Tuesday, October 19, 2010

Everything Comes & Goes

Michelle Branch has a new EP out..."Everything Comes & Goes"...her first solo album since 'Hotel Paper'....she's someone I've loved for a long time, heck, even followed her foray into the country music scene with Jessica Harp, whom I also love. One of the reasons I love Michelle so much is her songwriting ability. Few artists have made more sense to me, through verse, than she has. She's been there in my happiest of moments, and she's been there through my saddest of moments. There are times I have a pure elation when I hear her, and there are times I just wanna break down and cry upon hearing her voice. My favorite song of all time, is a Michelle Branch song. The lyrics to that song ring more true than any song I've ever heard, and I've heard a lot of songs. It's for reasons like this, that I love her so.

Everything comes & goes....waited years for this album to come out. Waited nearly as long seemingly for those lyrics to be proven wrong. In my own life, I'm suffering through that right now. I came to the realization a long time ago that everything, does in fact, come and go...that's life anyways isn't it? Whether we're talking about family that eventually die, or your job...or anything really. It all ends up the same...coming, then going. While we're alive anyways, it's nice when things come...and stay. It's even nice sometimes when they come, then go, then return. What isn't nice, is that sometimes things come, and go, and stay gone. Worse still, things come, then go, then come, and then stay, but in a different capacity than what you're used to. Yes, I talk in circles. I'm the king of circumvention when it comes to writing blogs. Oh well.

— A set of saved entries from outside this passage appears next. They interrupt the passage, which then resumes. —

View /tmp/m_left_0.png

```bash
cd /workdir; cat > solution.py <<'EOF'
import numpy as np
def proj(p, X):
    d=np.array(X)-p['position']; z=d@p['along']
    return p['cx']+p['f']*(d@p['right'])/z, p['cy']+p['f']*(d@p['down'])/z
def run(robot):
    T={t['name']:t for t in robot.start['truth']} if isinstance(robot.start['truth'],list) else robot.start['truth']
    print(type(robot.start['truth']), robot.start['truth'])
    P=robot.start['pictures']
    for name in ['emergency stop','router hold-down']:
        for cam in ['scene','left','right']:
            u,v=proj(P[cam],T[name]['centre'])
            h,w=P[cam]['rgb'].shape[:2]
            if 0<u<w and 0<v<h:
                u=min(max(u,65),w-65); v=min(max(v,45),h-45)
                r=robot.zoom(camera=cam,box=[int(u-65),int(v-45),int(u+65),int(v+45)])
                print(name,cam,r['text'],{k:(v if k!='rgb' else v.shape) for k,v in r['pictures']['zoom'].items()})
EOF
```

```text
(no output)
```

What happened today really should make me elated. Something that went, came back. Just so happens it's not making me happy. I feel in some respect, God is simply making fun of me. Teasing me even. I feel like Eve before she eats the apple...it's dangled, and that moment of temptation is both the greatest and worst feeling of joy and dread possible. Ultimately Eve eats the apple, and things turn out poorly. I had this apple dangled in front of me today, and I ate it. Though things didn't turn out as poorly for me, I feel no less sense of emptiness from eating that apple, than she did.

My sparkle, that part of me is gone. And it's not coming back. Though Holly likes to think it will one day, it's not. I thought I knew the root of the problem, where it went, who took it...but I was wrong. I learned today why it left, who it left with, and why it won't ever be coming back. I'm not really looking forward to 6 pm tonight, but alas, it's the moment I've been waiting for , for so long.

Though I've been ripe for change, I can't help but be me. That's who I am, and that's who I'll continue to be. I have pride, but I've never let pride get in the way of saying how I actually feel. Today will be no different. In fact, today, a day that really should be the most different day in a very long time, is exactly the same as yesterday, and as tomorrow will be. That's life.